Charge:                          253(b); 253(a) Criminal Code

 

Counsel:                         Christopher Nicholson, for the Crown

Stan MacDonald, for the Defence

 


By the Court:

 

Introduction

 

[1]               The defendant, Leanne Marie White, is charged with offences of driving a motor vehicle while impaired and while her blood alcohol level was over .08.  Counsel proceeded to trial on the impaired driving count only.  On that charge the sole issue is whether the crown has proven beyond a reasonable doubt that the defendant’s ability to operate a motor vehicle was impaired by alcohol or a drug.

 

Relevant Law

 

[2]        Prior to 1994,  to establish impaired driving the crown was required to prove “ a marked departure from the norm”. In 1994,  in R. v Stellato (1994), 31 C.R. (4th) 61 the Supreme Court of Canada rejected the “marked departure from the norm” standard. At p. 132 the Court stated:

 

     “If the evidence of impairment establishes any degree of impairment ranging from slight to great, the offense has been made out.”

 

[3]     In R v Andrews (1996), 46 C.R. (4th) 74 the Alberta Court of Appeal interpreted the Stellato, (supra) decision, stating, at page 83:


“The ratio of the judgment in Stellato is that it is not necessary for the crown to establish a marked degree of impairment of the accused’s ability to drive; rather, any degree of impairment of that ability, if proved beyond a reasonable doubt, willsustain a conviction. That is what the Supreme Court of Canada approved, not that a slight degree of impairment is to be equated to a slight degree of impairment of one’s ability to drive.”In R v MacDonald, [1998] N.S.J. No. 179 the Nova Scotia Court of Appeal adopted the Alberta Court of Appeal decision in Andrews.

 

Issue

 

[4]     Has the Crown proved beyond a reasonable doubt that the defendant’s ability to operate a motor vehicle was impaired by alcohol or a drug to any degree?    

 

Evidence

 

[5]     I have reviewed and considered all of the evidence presented by the crown and the defense. I will be highlighting portions of the evidence to explain my findings and decision.

 


[6]     The Crown called Mr. Carl Csunyoscka.   Mr. Csunyoscka is an employee of a pizza shop in the west end of the city of Halifax, Nova Scotia and was working there at the time of the alleged offense on February 10, 2007.  Mr. Csunyoscka  testified that sometime after midnight on the day in question he saw the defendant walk into the shop with a male companion. Ms. White and her companion were strangers to Mr. Csunyoscka  He stated that they were both staggering. Ms. White had a car remote in her hand and was playing with it. He could see lights going on and off on a car outside and hear the car’s horn. They ordered food and sat at a table. They remained in the shop for 10-15 minutes. During that time the defendant’s male companion put his head down on the table where they sat. He did not detect any odor from the defendant or her companion but was never closer than five feet from them. As they left he observed them staggering. He said that they appeared disoriented and had trouble locating their car in the parking lot.

 

[7]     He said that the shop often receives customers who stop in to get food in the early am after a night on the town. Based upon his observations he assumed the defendant and her companion were drunk. He directed his fellow employee Mr. Ehler to get the license plate, follow them and call the police.

 

[8]     He observed the defendant driving the car out of the parking lot. He noted nothing unusual about her driving. He said that a taxi  parked in front of the shop restricting his view outside.  He stated that the defendant stopped at the stop sign in the parking area.

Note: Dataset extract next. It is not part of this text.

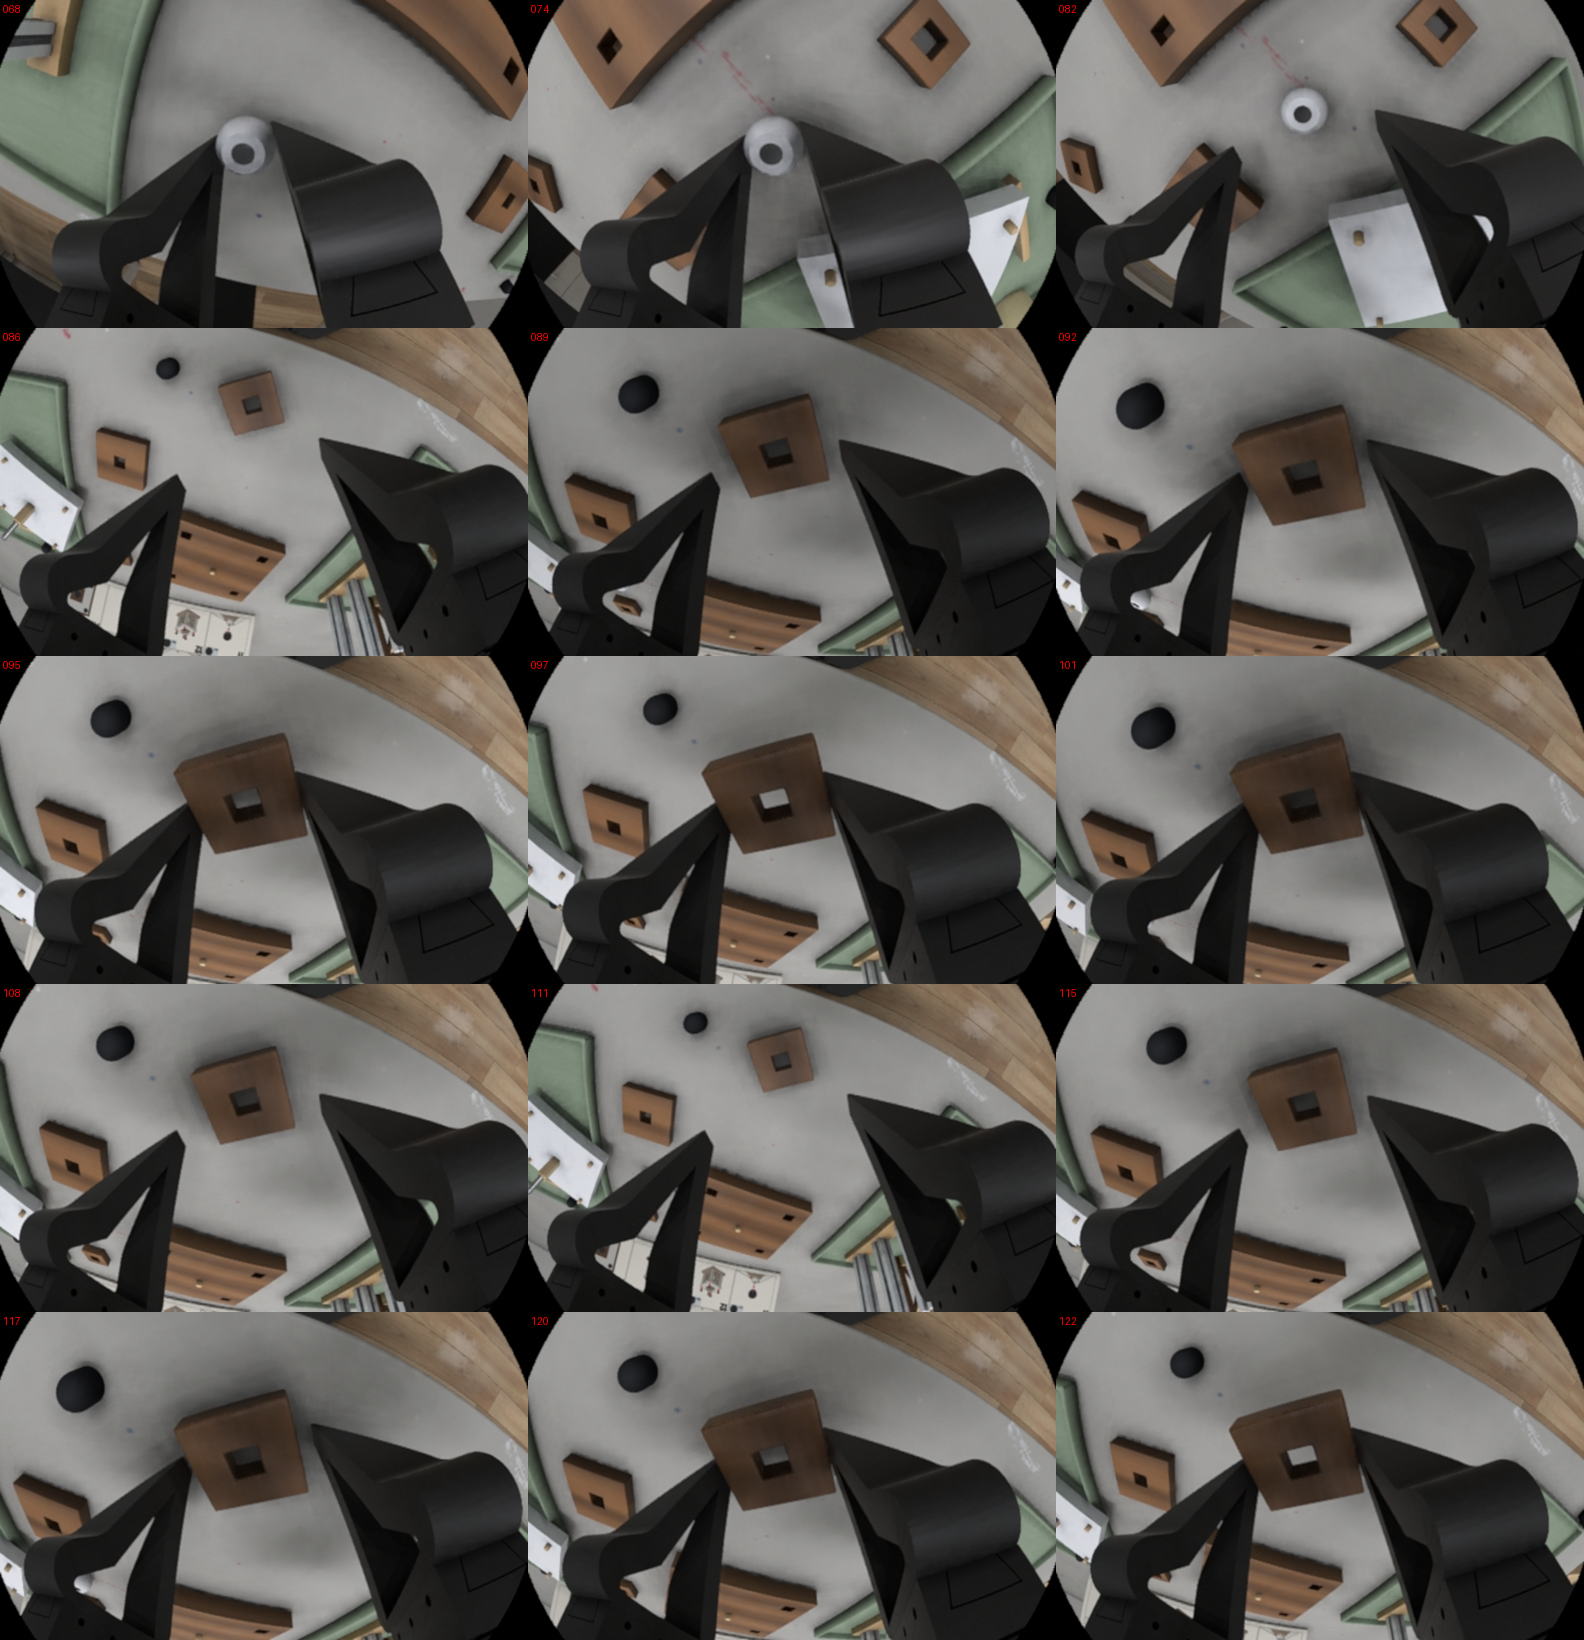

 [9]    Mr. Csunyoscka  was unaware of the fact that the defendant is deaf. He never heard her speak. At no time did he testify to observing the defendant or her companion communicating by American sign language.

 

[10]    Mr. Csunyoscka  was a credible witness.

 

[11]    The Crown called Mr. Ehler. Mr. Ehler has been employed at the same pizza shop as Mr. Csunyoscka  for twelve years. He testified to seeing the defendant and her male companion enter the pizza shop on the early morning of February 10,2007.  Both were strangers to him. They ordered food, sat at a table and waited for their food. The man laid his head down on the table while waiting for the food. When the food was ready they picked it up and walked out. They were in the store for 5-6 minutes, maybe longer.

 


[12]    Mr. Ehler testified that the defendant was very unsteady on her feet, staggering. She didn’t stumble. She didn’t walk straight. Her walk was side to side. He did not smell alcohol on her breath but was never that close to her. He heard her speak. In his view her speech was slurred. At the time he was unaware that she was deaf. He found that out later. Even knowing that she is deaf he felt her speech “wasn’t right”.  While Ms. White was at the pizza shop there was no evidence of Mr. Ehler seeing her use sign language. He watched her and her companion leave the shop. He observed her with a vehicle remote control in her hand which she was playing with. He testified that she and her companion had difficulty locating their vehicle in the parking lot.

 

 [13]   Mr. Ehler formed the opinion that the defendant was quite inebriated.

 


 [14]   When he saw that they were going to drive he called the police. He did not recall Mr. Csunyoscka  directing him to call the police. He got into his car and followed the defendant, whom he stated was driving the vehicle. He remained on his cell phone talking to the police as he followed the defendant. He testified that she backed out of her parking spot and drove through the parking lot at a normal speed and in the proper lane. He testified that she did not stop at the stop sign in the parking lot. He stated that she turned out of the parking lot onto Willett St. She drove normally on Willett St. a short distance, then turning right onto Sheradon Place. She did not signal before turning onto Sheradon Place. She entered the parking lot for townhouses at 62 Sheradon and parked in a parking spot. In parking, she pulled into the spot at an angle then backed up and pulled straight into the spot. He estimated the drive took no more than 4-5 minutes. He had difficulty estimating the distance in km, eventually guesstimating 1.7 km. He observed the defendant and her companion exit the motor vehicle and proceed up some stairs, about 15 steps,  and to the door of one of the townhouses. She was very unsteady as she proceeded from the car to the townhouse.  He waited there for some time watching the defendant trying to get into the townhouse with her keys before the police arrived. When the officer arrived he told him what he’d observed and pointed out the defendant who was still at the door. He gave the officer a paper on which he’d written the license plate number of the car the defendant had driven.  He followed the officer to the area of the townhouse door and observed his interaction with the defendant. He testified that the defendant dropped her keys while the officer was present. He felt the defendant’s eyes were very heavy looking.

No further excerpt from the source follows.